4. The radar sensor system according to claim 3, wherein the one or more occupancy status signals comprise an occupant detection signal, indicating whether or not an occupant is present in the occupiable position, an occupant classification signal, indicating a classification for an occupant present in the occupiable position, and/or an occupant vital signs signal, indicating the extent to which vital signs are exhibited in the occupiable position or by an occupant in the occupiable position.

5. The radar sensor system according to claim 3, wherein said at least one accelerometer is a dedicated accelerometer and forms an integral part of said radar sensor.

6. The radar sensor system according to claim 3, wherein said at least one accelerometer is an accelerometer associated to existing vehicle components, such as an airbag control unit accelerometer.

Description

BRIEF DESCRIPTION OF THE DRAWINGS

[0027] An embodiment of the invention will now be described by way of reference example to the accompanying drawing, in which FIG. 1 is a schematic diagram of a radar sensor for occupant sensing.

DESCRIPTION OF PREFERRED EMBODIMENTS

[0028] Radar sensing within a complex environment like the interior of a car cabin is very challenging and the algorithm differs much from those for exterior radar sensing.

[0029] The advantage of radar systems is that in contrast to passive camera systems the radar system operates also in the night as it illuminates actively the scene. Active camera systems need an illumination in the light spectrum which can be visible for the human eye (compare to the glooming of infrared cameras). Radar systems work in the microwave range which is completely invisible for the human eye. In addition it penetrates into materials and can transmit through. So the integration behind plastic covers and textiles as well is possible while camera based systems need an opening to look through.

[0030] In one embodiment, the radar detection system has nearly fixed and constant antenna lobes over the whole frequency range from 24.00 GHz up to 24.25 GHz; however, the invention is not restricted to this frequency range. The frequency can be lower, higher or overlapping. Furthermore the invention applies to both conventional Doppler radars (CW-radars) and or FMCW radars.

[0031] The radar sensor system for sensing occupancy status within an automotive vehicle shown in Fig. comprises an antenna system (Tx) for illuminating at least one occupiable position within the vehicle with an outgoing radar signal. At least one sensor (Radar Sensor) is receiving (via RX) at least one sensor signal reflected as a result of the outgoing radar signal. A processing circuitry (Interior Radar Algorithm) is coupled to the radar sensor.

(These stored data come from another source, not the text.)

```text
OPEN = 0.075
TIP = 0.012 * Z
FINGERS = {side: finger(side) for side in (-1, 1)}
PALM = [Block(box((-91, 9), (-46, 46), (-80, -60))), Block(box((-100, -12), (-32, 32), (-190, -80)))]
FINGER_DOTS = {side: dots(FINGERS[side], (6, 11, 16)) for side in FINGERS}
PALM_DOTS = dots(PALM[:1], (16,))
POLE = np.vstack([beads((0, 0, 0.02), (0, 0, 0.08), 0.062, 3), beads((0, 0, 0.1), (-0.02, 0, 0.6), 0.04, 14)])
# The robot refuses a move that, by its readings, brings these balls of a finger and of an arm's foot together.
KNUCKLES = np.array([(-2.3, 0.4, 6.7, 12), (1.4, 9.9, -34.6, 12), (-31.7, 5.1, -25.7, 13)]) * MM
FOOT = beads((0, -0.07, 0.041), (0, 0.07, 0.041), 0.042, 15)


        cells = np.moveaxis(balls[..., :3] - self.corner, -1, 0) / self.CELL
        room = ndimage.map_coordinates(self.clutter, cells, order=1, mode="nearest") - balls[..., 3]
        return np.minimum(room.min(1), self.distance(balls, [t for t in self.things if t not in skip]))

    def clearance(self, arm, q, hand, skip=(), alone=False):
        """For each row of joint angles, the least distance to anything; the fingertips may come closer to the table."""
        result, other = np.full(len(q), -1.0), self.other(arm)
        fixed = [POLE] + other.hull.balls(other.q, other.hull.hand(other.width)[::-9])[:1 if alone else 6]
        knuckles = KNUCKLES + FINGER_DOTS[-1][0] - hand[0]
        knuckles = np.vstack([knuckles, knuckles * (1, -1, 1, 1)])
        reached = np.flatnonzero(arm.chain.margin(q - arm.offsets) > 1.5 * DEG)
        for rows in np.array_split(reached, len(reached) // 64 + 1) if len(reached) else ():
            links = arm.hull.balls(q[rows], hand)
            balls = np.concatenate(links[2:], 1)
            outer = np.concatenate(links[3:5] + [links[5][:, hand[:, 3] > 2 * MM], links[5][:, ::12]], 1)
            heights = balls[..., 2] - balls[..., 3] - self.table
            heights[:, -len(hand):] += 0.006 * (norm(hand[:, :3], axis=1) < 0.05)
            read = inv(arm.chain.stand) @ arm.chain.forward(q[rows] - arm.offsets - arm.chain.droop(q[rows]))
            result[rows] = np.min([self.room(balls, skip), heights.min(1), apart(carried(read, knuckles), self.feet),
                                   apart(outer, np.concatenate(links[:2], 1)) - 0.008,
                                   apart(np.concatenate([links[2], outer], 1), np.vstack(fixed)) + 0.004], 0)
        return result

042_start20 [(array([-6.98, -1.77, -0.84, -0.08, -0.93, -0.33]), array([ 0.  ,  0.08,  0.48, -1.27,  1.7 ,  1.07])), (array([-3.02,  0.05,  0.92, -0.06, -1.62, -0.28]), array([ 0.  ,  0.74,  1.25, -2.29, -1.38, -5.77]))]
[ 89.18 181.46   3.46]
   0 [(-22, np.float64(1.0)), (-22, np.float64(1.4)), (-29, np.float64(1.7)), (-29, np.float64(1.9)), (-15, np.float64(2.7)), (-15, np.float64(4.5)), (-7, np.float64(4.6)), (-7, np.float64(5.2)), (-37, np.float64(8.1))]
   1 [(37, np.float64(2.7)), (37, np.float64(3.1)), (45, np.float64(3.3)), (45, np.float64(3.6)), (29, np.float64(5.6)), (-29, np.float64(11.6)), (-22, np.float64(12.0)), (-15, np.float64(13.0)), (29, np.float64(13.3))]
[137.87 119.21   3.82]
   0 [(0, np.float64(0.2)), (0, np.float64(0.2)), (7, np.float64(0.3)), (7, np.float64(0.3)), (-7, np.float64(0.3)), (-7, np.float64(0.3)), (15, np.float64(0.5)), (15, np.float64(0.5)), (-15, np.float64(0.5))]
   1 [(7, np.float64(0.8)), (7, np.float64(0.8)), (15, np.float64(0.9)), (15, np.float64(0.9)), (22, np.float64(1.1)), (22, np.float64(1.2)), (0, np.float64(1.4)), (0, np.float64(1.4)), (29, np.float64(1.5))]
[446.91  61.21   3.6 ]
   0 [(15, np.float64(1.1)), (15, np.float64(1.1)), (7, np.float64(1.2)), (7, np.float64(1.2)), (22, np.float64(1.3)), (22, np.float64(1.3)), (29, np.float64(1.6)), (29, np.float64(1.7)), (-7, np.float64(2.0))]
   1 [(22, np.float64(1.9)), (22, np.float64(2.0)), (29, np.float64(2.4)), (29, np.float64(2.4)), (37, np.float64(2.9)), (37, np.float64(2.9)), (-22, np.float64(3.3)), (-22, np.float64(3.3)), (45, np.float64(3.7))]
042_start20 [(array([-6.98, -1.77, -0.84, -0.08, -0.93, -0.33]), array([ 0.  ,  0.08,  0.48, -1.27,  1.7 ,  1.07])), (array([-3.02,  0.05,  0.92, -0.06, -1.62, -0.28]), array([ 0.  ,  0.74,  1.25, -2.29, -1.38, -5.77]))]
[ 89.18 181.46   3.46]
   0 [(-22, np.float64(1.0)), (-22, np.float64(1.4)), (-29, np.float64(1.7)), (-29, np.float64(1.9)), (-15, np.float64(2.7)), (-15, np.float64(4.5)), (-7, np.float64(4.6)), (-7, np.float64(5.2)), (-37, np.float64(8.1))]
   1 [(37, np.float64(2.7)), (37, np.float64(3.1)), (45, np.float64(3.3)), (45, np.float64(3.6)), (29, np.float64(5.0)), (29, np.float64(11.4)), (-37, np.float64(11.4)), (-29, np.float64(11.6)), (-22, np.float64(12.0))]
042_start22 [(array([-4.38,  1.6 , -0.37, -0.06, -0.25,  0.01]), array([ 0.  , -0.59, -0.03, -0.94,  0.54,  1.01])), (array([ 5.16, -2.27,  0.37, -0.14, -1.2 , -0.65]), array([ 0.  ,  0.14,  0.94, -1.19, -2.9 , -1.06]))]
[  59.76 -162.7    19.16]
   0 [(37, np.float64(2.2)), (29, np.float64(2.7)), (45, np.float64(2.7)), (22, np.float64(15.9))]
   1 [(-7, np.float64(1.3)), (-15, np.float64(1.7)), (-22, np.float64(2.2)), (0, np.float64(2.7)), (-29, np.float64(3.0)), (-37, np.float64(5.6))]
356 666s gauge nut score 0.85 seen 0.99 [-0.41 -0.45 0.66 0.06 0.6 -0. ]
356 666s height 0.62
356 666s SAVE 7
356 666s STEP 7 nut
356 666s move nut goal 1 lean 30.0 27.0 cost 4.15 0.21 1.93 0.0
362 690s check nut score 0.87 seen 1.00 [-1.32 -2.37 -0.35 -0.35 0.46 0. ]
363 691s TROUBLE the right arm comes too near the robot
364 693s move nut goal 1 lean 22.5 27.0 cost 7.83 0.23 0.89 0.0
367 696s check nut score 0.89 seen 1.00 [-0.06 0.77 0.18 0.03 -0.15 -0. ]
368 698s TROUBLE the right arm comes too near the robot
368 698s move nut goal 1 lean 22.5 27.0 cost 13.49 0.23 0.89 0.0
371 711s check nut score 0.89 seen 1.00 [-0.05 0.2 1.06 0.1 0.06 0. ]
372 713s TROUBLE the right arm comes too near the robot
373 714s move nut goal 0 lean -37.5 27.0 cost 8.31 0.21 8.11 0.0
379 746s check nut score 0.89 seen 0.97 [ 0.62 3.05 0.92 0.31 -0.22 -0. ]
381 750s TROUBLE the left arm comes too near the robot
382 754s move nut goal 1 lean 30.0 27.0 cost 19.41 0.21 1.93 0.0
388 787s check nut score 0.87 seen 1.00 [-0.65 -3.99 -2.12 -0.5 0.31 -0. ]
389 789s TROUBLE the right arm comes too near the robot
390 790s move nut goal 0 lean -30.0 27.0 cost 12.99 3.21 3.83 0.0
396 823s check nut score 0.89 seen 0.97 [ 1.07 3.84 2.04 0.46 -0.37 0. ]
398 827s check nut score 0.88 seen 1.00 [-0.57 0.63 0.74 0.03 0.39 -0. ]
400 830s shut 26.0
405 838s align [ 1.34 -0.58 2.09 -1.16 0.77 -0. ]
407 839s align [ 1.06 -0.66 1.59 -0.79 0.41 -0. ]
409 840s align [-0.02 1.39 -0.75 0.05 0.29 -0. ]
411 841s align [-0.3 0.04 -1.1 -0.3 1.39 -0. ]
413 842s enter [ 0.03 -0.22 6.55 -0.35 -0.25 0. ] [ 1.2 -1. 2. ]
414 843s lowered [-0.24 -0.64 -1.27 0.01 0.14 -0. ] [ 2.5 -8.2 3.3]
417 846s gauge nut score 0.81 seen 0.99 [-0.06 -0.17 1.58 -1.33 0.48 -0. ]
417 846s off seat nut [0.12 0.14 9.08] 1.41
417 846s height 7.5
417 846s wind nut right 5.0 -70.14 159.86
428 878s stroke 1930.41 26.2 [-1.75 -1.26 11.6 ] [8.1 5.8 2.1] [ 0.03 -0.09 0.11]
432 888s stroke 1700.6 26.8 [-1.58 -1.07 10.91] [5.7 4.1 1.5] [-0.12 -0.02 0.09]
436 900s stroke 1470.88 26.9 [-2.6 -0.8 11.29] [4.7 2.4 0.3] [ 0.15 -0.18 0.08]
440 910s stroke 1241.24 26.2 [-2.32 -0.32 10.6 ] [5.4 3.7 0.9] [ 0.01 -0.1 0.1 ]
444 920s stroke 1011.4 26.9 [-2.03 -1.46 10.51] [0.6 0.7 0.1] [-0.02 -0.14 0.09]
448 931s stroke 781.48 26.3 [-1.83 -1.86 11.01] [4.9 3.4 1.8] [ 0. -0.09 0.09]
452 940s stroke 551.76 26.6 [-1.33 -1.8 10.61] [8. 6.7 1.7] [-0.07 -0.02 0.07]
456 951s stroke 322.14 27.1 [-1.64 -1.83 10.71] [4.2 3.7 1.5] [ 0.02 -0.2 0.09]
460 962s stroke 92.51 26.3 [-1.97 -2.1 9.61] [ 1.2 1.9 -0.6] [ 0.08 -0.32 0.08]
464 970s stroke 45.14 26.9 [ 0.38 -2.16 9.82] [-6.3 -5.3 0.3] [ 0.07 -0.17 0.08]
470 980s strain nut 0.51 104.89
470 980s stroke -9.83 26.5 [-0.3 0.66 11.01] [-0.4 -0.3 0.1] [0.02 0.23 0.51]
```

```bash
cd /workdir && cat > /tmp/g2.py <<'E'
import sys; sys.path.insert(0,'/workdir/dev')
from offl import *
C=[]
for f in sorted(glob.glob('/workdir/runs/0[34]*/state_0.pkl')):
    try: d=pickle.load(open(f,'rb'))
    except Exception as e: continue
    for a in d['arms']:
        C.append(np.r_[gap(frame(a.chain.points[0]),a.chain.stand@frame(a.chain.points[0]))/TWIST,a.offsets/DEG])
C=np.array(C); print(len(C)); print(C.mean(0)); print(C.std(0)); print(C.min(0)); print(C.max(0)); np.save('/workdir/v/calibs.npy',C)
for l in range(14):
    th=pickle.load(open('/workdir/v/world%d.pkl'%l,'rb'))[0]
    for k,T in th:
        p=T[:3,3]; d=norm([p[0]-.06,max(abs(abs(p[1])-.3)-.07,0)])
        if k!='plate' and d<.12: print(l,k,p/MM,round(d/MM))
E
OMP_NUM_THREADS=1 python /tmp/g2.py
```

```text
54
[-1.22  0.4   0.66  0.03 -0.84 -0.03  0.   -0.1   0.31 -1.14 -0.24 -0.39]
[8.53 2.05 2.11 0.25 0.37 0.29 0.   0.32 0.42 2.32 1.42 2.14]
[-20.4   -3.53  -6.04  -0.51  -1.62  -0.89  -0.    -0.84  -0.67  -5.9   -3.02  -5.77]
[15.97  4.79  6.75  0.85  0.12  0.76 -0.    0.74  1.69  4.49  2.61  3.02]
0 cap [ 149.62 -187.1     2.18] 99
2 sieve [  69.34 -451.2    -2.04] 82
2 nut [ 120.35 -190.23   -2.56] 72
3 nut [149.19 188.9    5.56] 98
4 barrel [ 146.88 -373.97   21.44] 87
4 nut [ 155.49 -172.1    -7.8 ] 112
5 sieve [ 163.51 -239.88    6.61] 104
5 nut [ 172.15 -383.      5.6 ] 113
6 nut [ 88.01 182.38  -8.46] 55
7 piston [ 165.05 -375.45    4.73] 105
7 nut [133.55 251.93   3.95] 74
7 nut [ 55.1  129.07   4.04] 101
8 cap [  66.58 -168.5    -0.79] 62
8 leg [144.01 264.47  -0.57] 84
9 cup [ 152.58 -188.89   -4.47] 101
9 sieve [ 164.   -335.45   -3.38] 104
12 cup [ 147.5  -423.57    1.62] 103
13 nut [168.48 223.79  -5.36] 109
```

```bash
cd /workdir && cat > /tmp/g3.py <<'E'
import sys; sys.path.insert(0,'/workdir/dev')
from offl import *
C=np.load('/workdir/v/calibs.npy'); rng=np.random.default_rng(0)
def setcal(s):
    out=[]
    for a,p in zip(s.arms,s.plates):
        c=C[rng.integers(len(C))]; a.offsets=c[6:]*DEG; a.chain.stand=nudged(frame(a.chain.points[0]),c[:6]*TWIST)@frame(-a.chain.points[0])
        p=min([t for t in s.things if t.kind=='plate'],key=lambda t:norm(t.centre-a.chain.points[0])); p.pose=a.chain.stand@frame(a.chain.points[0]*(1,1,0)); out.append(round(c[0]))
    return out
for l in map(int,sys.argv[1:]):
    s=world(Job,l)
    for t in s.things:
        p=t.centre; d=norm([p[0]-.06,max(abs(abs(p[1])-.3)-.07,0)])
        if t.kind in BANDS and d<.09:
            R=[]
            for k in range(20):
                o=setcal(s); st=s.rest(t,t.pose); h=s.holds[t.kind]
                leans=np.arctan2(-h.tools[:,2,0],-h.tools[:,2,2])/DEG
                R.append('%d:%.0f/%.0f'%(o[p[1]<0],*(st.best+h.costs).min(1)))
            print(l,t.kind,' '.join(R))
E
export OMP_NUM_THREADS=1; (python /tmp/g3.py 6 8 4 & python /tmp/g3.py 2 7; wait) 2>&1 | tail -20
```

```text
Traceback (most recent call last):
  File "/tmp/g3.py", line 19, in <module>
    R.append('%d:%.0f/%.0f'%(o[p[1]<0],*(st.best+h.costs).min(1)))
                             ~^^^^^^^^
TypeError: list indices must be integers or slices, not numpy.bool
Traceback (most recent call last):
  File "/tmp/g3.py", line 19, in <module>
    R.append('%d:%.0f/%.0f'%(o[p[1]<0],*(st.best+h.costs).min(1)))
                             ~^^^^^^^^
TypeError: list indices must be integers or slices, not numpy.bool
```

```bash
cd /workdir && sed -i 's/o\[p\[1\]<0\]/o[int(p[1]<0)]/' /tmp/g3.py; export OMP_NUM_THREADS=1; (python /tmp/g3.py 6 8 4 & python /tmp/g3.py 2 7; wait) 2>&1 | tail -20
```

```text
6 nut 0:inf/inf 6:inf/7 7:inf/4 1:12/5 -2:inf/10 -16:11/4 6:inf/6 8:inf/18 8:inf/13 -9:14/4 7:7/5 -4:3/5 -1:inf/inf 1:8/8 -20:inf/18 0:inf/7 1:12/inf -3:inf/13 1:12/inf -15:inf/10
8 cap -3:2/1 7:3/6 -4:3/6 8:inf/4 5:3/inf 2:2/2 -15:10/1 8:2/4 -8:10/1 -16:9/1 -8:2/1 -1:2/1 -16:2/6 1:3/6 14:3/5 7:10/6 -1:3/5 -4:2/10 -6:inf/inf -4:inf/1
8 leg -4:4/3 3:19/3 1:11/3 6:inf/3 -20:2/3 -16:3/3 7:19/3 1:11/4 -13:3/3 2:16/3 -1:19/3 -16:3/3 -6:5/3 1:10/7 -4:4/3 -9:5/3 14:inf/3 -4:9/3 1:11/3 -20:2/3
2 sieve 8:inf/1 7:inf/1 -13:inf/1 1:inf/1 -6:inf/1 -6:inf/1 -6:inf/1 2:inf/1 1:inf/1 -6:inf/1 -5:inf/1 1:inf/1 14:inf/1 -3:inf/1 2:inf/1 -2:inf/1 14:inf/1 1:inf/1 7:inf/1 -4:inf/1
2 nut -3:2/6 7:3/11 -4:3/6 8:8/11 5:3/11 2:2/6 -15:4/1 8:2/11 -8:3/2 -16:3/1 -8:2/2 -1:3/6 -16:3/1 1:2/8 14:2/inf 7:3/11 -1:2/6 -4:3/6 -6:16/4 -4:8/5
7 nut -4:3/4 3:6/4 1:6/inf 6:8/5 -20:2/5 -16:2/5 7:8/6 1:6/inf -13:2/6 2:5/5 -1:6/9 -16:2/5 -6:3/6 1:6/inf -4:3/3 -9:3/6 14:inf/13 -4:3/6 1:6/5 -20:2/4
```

[0032] At least one accelerometer is operatively coupled to the processing circuitry. The accelerometer may be an existing accelerometer in the car, such as an accelerometer of the airbag control unit, or a dedicated accelerometer embedded into the radar sensor. It will be noted that several (different) accelerometers may be read out by the processing circuitry.

[0033] The processing circuitry is configured and operable for obtaining accelerometer data containing information regarding vibration or motion of said automotive vehicle from the accelerometer and for generating, based on the at least one sensor signal and on the accelerometer data, one or more occupancy status signals (CPS), the occupancy status signal indicating a property related to said at least one occupiable position.

[0034] Due to the use of the accelerometer data, external influences, vibrations and vehicle motion may be filtered out and the classification of the occupancy status is improved.